Talking with singers: Sondra Radvanovsky Photo by Andrew Eccles.

Talking with singers: Sondra Radvanovsky

Jenna Simeonov

“If anybody could do it, everyone would be doing it,” says star soprano Sondra Radvanovsky of the kind of singing that sets her apart as one of the top opera divas of today. Hers are definitive performances of Bellini’s Norma, Verdi’s Leonora (Il trovatore), and Donizetti’s Three Queens (Maria Stuarda, Anna Bolena, and Queen Elizabeth I in Roberto Devereux); until December 12, Radvanovsky is at the Royal Opera House, singing the title role in Puccini’s Manon Lescaut, conducted by Antonio Pappano and directed by Jonathan Kent.

A role like Norma is no simple sing, yet Puccini’s orchestration demands a certain kind of technical care and attention. “That Puccini orchestra is big,” says Radvanovsky, noting that unlike much of the bel canto repertoire, Puccini’s orchestration often doubles the vocal line. “They’re wailing away right with you.
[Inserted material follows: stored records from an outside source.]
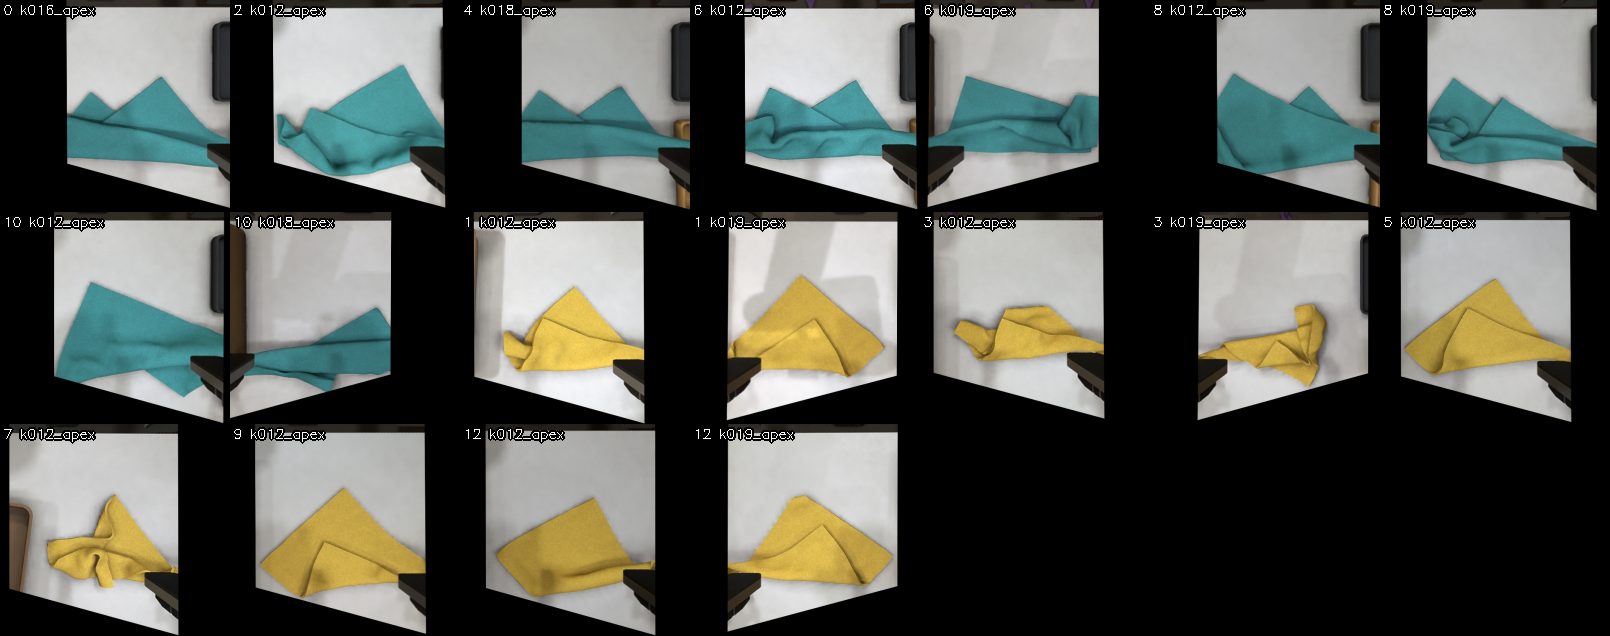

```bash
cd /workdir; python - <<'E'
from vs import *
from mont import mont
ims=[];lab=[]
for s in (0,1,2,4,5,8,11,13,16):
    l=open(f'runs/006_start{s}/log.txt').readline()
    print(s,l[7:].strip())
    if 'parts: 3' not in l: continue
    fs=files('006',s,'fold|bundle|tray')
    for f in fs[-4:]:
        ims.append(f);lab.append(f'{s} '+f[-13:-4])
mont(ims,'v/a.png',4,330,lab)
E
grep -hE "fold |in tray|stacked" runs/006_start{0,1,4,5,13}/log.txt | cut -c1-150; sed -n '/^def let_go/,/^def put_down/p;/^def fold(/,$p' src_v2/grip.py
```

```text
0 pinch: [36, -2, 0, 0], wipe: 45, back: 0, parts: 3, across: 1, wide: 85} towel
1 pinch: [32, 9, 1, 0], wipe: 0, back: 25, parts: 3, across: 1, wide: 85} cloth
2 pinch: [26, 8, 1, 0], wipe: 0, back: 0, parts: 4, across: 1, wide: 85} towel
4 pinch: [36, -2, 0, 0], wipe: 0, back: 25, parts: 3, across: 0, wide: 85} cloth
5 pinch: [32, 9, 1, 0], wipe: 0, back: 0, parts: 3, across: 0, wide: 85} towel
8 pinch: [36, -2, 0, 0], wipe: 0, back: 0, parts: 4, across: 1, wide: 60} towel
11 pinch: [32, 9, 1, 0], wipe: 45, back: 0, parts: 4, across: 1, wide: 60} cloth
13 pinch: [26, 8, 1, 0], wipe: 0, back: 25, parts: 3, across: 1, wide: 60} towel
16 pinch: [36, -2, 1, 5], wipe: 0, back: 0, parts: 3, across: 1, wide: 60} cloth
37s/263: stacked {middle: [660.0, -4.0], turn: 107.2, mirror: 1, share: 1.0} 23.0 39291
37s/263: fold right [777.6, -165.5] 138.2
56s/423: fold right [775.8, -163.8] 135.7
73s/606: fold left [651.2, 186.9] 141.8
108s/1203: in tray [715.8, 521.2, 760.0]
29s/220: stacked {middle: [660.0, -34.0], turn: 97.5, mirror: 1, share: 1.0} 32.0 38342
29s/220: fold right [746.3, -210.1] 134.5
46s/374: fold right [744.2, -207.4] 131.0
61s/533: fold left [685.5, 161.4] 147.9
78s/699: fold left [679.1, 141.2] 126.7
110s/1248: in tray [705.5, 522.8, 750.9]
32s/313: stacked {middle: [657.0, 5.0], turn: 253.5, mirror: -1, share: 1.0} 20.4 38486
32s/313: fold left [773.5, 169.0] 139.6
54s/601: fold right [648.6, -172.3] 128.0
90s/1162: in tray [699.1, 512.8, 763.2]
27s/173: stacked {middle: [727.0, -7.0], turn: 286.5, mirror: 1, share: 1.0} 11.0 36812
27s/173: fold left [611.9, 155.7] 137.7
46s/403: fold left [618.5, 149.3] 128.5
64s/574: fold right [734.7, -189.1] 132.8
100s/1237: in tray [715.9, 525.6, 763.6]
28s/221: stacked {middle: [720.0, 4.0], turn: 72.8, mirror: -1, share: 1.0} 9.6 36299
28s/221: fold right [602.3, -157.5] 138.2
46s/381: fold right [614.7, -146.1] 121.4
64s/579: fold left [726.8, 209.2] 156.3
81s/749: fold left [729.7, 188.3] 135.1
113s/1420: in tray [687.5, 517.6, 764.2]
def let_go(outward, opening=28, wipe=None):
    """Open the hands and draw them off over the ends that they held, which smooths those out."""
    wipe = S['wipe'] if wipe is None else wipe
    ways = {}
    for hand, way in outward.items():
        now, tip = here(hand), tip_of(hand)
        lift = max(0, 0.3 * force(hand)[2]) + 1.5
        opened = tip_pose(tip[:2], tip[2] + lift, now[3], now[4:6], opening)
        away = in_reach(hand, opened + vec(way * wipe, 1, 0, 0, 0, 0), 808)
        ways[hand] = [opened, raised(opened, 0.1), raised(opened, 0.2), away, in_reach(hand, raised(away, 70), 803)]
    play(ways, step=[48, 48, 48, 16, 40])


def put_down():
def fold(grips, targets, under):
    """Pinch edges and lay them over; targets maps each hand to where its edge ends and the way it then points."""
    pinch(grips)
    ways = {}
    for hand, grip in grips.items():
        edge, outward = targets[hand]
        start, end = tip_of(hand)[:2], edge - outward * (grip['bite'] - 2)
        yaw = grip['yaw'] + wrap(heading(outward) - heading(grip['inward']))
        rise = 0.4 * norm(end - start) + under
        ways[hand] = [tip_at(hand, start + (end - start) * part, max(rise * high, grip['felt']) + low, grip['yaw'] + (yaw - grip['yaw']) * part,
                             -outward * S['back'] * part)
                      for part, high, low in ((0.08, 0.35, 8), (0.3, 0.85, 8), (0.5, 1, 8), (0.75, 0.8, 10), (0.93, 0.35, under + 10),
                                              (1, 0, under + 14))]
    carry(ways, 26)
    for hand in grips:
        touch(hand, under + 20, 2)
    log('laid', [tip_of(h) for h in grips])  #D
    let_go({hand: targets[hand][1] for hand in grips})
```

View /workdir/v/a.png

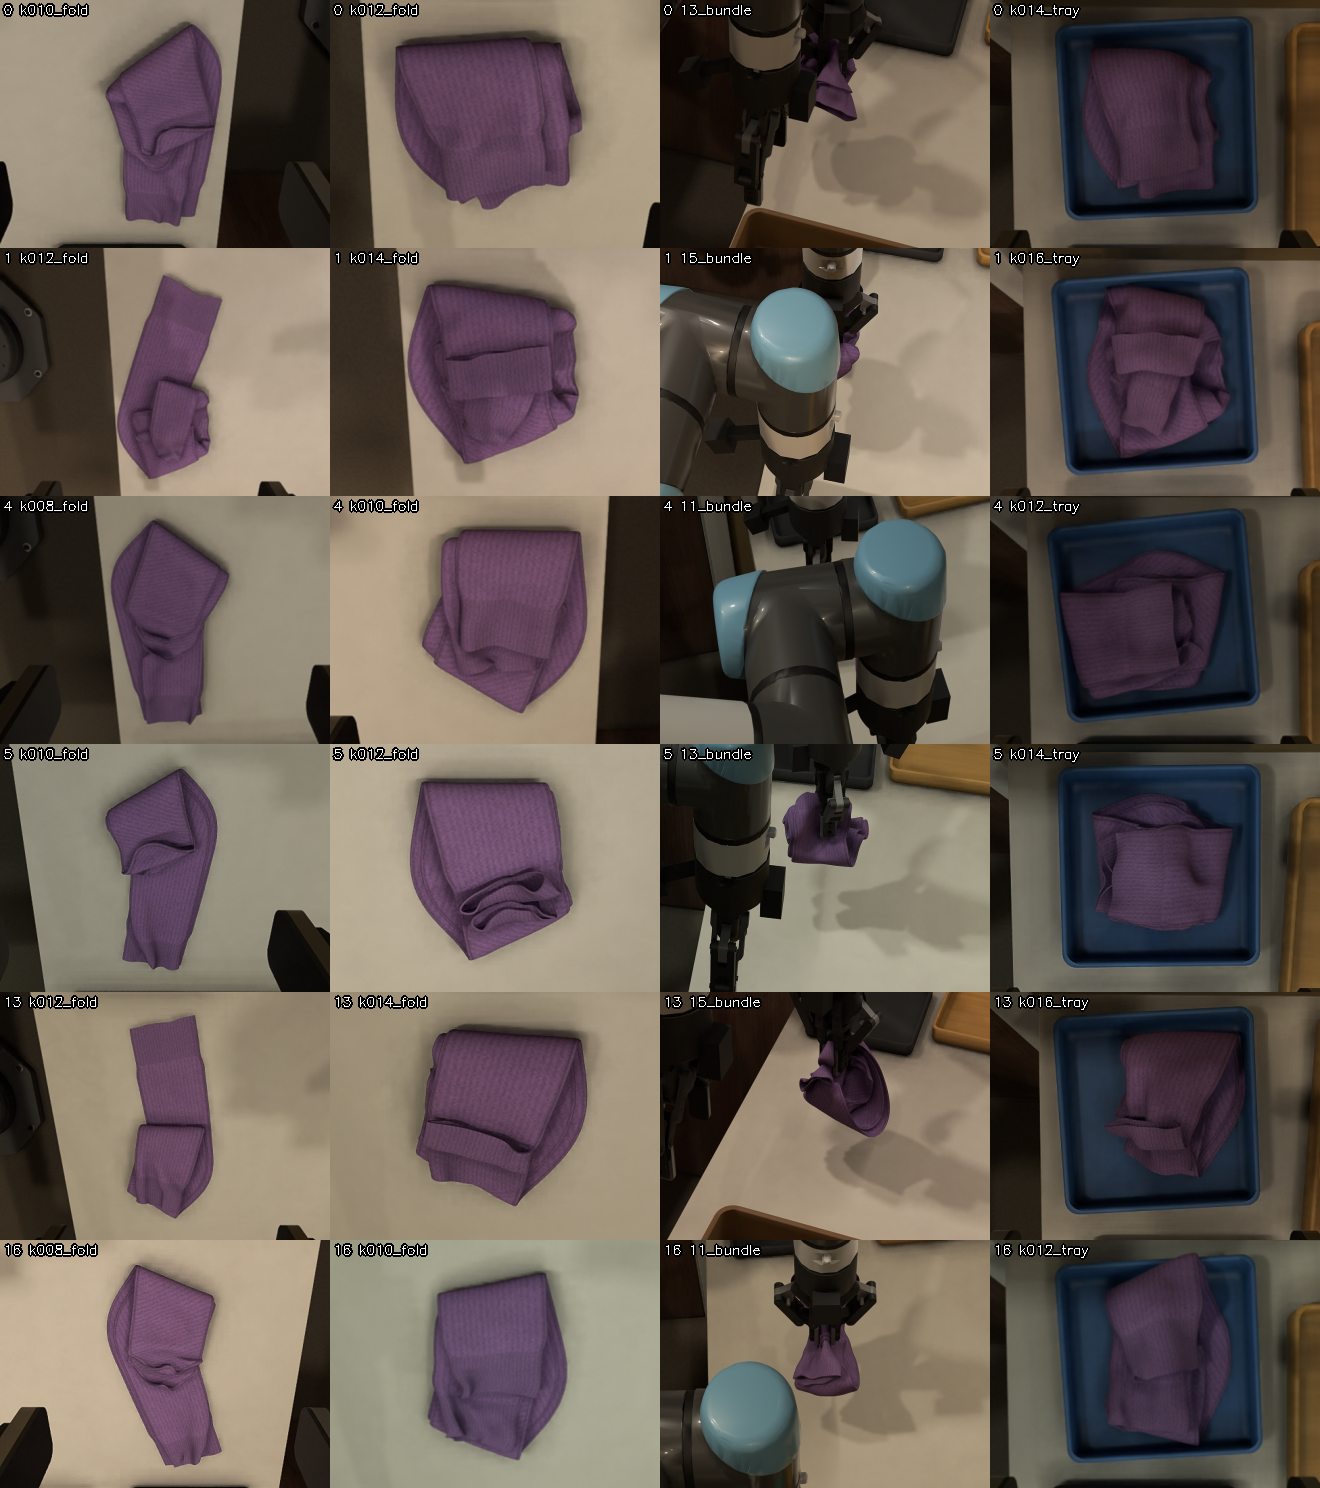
You have to find that breath support and that line.” Anyone who has heard Radvanovsky sing live has no doubts of the sheer power in her sound. Still, she is acutely aware of the difference between effort and efficiency. “You have to learn, ‘Ok, this is as much as I can give,’ and that only comes from experience, and trying it onstage.”

“I think that I’m singing the best that I’ve ever sung right now.”

Radvanovsky spends her professional life embodying the extreme; so, where lies the balance between beauty of sound, and a performance which rises to the dramatic heights of the music? “It’s still always a fight with me,” she admits. Her training as an actress and a singer illuminated for her the different between acting and tension, which are “two separate things.”

She puts it simply: “Tension’s just tension. It’s not emotion.” Similarly, “tight is not intention.” As an educator to younger singers, Radvanovsky sees how easy it is for an artist to fall into the trap of bearing down, of getting caught up in opera’s enormous emotional scope; that trap can work against a singer, leaving them with fewer options, and “a throat that’s closed and tense.”

“The minute I start to feel something, I know I’m done,” she explains. It’s a conscious, practiced technique to sing roles like Tosca, Manon Lescaut, “and Norma, who’s screaming her head off, and you have to just sit there, like you’re reading the phone book.” Radvanovsky has learned that if she, the performer, really experiences the sentiments of her characters, it means the audience cannot do the same along with her. Understanding the dramatic arc of her emotionally-charged roles is vital to her process (“That’s what is so great about the rehearsal process, is learning how far you can push yourself.”), yet the real trick is in stepping beyond that sympathetic state, into a delivery that feels almost removed.

It’s an extraordinary amount of trust, for a performer to distance herself from a role - especially a role whose experiences ring true to the artist. Radvanovsky puts trust in her technique as a singer and actress, finding “that line in the sand” that allows her to move an audience and still sing healthily.

“I lost my father very early in my life. I found him dead when I was 16,” says Radvanovsky, candidly. “There are certain arias, like ’D’amor, sull’ali rosee’ in Trovatore, where I even think about it, and I have to step back.” That character’s experience is “too much” for Radvanovsky to connect with on a personal level, and it’s a moment where “I have to read the phonebook, and tell myself, ‘don’t go there.’”

Sondra Radvanovsky as Manon Lescaut, ROH, 2016. Photo by Bill Cooper.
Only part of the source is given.